Runtime integration shape

listRuntimeIntegrations() returns records with explicit connect semantics:
type RuntimeIntegrationConnectType =
  | "oauth"
  | "user_token"
  | "credentials"
  | "none";

interface RuntimeIntegrationRecord {
  id: string;
  name: string;
  url: string;
  category: "gateway_remote_mcp" | "internal_mcp_credentials";
  connectType: RuntimeIntegrationConnectType;
  authMode?: "oauth" | "user_token" | "server_token" | "none";
  tokenLabel?: string;
  tokenHelpUrl?: string;
  tokenPlaceholder?: string;
  connection?: {
    connected: boolean;
    status: "connected" | "disconnected";
    expiresAt?: string;
    displayName?: string;
    lastVerifiedAt?: string;
    lastVerifiedStatus?: string;
    verificationMessage?: string;
  };
}
For connectType: "user_token", prompt the user to provide an API key/token in the connect UI flow. For admin-managed shared tokens, the runtime record uses connectType: "none" together with authMode: "server_token". Treat these as read-only runtime entries: there is nothing for the end user to connect.

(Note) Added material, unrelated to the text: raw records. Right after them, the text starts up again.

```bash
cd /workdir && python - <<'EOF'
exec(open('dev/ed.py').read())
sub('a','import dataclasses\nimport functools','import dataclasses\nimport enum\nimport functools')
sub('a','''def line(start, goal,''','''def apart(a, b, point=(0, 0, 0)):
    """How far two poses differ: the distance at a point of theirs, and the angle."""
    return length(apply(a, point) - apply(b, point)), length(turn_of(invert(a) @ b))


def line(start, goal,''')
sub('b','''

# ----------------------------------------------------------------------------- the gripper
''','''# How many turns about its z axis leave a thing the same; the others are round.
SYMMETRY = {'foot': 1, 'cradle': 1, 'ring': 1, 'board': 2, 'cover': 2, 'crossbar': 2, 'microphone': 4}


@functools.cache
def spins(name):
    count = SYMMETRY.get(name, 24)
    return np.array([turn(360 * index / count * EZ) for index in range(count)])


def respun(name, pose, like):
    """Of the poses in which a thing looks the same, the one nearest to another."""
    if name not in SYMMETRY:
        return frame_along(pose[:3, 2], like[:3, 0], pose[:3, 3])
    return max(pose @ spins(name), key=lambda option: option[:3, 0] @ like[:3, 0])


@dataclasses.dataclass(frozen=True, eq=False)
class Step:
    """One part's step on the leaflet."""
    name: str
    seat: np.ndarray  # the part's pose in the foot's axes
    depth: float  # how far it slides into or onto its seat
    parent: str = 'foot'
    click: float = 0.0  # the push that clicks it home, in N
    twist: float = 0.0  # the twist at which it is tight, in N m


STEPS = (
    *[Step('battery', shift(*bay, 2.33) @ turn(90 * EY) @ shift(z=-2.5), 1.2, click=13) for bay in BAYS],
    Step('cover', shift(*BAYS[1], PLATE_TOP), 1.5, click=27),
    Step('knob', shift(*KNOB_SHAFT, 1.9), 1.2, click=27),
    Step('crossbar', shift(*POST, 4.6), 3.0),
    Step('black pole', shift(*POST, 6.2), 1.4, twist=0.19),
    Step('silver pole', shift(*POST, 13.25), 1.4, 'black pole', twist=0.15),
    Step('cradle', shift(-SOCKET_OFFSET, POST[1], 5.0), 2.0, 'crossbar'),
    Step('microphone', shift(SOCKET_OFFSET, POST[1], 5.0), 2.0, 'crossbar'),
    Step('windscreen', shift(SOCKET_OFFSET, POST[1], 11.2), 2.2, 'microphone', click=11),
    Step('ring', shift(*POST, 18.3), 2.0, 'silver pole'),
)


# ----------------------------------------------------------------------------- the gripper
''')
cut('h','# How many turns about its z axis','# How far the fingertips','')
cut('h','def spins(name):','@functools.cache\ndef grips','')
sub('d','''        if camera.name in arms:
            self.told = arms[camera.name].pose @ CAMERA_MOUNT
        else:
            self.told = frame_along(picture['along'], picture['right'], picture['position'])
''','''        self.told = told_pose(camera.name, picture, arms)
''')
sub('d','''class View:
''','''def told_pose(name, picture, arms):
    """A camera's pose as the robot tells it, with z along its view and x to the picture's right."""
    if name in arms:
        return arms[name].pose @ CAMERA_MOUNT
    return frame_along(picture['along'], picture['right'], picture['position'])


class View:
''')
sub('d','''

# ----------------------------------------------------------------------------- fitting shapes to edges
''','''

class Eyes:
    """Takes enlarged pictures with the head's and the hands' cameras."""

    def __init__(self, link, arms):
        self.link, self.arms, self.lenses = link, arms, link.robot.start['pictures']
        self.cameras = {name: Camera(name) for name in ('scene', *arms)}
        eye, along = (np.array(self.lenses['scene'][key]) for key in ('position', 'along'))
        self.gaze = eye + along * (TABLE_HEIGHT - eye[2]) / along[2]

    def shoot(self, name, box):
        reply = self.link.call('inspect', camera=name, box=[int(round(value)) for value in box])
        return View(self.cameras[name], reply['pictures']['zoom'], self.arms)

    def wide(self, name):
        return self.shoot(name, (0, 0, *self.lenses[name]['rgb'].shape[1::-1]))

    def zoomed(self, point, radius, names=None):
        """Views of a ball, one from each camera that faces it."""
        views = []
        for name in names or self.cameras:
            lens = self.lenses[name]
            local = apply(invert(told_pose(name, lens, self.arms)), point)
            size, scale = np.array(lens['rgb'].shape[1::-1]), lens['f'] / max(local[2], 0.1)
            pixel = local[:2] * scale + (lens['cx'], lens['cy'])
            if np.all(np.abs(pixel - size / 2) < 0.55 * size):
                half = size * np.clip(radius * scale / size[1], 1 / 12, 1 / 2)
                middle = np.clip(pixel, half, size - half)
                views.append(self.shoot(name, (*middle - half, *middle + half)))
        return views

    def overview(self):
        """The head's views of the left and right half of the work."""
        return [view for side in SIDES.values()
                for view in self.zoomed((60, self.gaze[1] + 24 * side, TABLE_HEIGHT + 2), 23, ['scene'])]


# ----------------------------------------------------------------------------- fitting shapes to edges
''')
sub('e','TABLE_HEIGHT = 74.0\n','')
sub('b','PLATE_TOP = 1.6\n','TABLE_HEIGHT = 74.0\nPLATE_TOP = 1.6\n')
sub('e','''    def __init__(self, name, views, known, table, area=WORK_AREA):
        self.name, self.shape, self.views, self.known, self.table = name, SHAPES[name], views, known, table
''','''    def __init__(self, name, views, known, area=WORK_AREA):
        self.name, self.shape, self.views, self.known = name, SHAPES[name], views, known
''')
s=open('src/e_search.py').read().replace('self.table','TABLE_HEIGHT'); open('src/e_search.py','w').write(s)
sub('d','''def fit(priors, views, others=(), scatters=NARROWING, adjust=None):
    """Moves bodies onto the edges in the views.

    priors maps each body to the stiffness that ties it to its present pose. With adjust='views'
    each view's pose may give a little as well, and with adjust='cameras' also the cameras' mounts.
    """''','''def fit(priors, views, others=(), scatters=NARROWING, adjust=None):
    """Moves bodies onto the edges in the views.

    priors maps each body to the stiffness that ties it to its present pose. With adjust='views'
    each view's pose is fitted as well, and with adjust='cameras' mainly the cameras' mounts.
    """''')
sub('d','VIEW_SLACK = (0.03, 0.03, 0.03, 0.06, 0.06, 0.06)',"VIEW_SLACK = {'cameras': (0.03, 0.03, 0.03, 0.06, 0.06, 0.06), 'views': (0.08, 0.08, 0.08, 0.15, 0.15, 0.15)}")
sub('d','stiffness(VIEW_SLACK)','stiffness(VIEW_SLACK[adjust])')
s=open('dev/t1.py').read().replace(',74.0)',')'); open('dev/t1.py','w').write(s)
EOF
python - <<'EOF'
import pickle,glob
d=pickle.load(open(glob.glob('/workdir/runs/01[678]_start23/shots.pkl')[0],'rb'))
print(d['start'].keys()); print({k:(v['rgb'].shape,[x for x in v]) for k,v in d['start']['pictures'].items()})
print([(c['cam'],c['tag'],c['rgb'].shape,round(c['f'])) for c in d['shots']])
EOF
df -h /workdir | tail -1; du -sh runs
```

The runtime integration parser is strict: unknown or missing connectType values throw kontext_runtime_integrations_invalid_response.

Error types

import {
  KontextError,
  translateError,
  isKontextError,
  isNetworkError,
  isUnauthorizedError,
} from "@kontext-dev/js-sdk/errors";

if (isKontextError(err)) {
  console.log(err.code, err.statusCode);
}
See Errors for the full error hierarchy, error codes, and handling patterns.

Error classes

ClassTypical codeDescription
AuthorizationRequiredErrorkontext_authorization_requiredUser needs to sign in.
IntegrationConnectionRequiredErrorkontext_integration_connection_requiredIntegration needs user connection (OAuth or API key). Has connectUrl.
OAuthErrorvaries (for example kontext_oauth_token_exchange_failed)OAuth flow failed.
ConfigErrorvaries (for example kontext_config_missing_client_id)SDK misconfiguration.
NetworkErrorkontext_network_errorConnection failure.
HttpErrorvaries (for example kontext_not_found, kontext_rate_limited)HTTP error with status code.

Type guards

FunctionChecks
isKontextError(err)Any KontextError subclass.
isNetworkError(err)Network-level failures (DNS, timeout, refused).
isUnauthorizedError(err)401 responses.

Error translation

translateError(err) normalizes MCP JSON-RPC errors, Streamable HTTP failures, unauthorized responses, and browser/network failures into KontextError subclasses or kontext_* codes. Use it when you are working directly with KontextMcp, raw MCP SDK errors, or custom wrappers and want the same classification behavior as the higher-level client/orchestrator.

Token verification

import { KontextTokenVerifier } from "@kontext-dev/js-sdk/verify";

const verifier = new KontextTokenVerifier({
  jwksUrl: "https://api.kontext.dev/.well-known/jwks.json",
  issuer: "https://api.kontext.dev/",
  audience: "https://api.kontext.dev/mcp",
});

const result = await verifier.verify(token);
if (result.success) {
  console.log(result.claims.clientId, result.claims.scopes);
} else {
  console.error(result.error.code, result.error.message);
}
Standalone token verification for custom middleware or non-Express servers. The server SDK uses this internally — you only need this if you are building your own transport layer.

Additional methods

MethodReturnsDescription
verifyOrNull(token)Promise<VerifiedTokenClaims | null>Returns claims if valid, null if invalid. Simpler API when you don’t need error details.
clearCache()voidClear the JWKS cache, forcing a fresh fetch on next verification.

OAuth utilities

import { parseOAuthCallback, exchangeToken } from "@kontext-dev/js-sdk/oauth";

const { code, state, error } = parseOAuthCallback(
  "http://localhost:3333/callback?code=abc&state=xyz",
);

const exchanged = await exchangeToken(
  {
    tokenUrl: "https://api.kontext.dev/oauth2/token",
    clientId: "app_or_mcp_client_id",
    clientSecret: process.env.KONTEXT_CLIENT_SECRET,
  },
  "subject_token_here",
  "mcp-gateway",
);
Low-level OAuth helpers for building custom flows. Most applications should use createKontextClient or the React adapter, which handle OAuth automatically.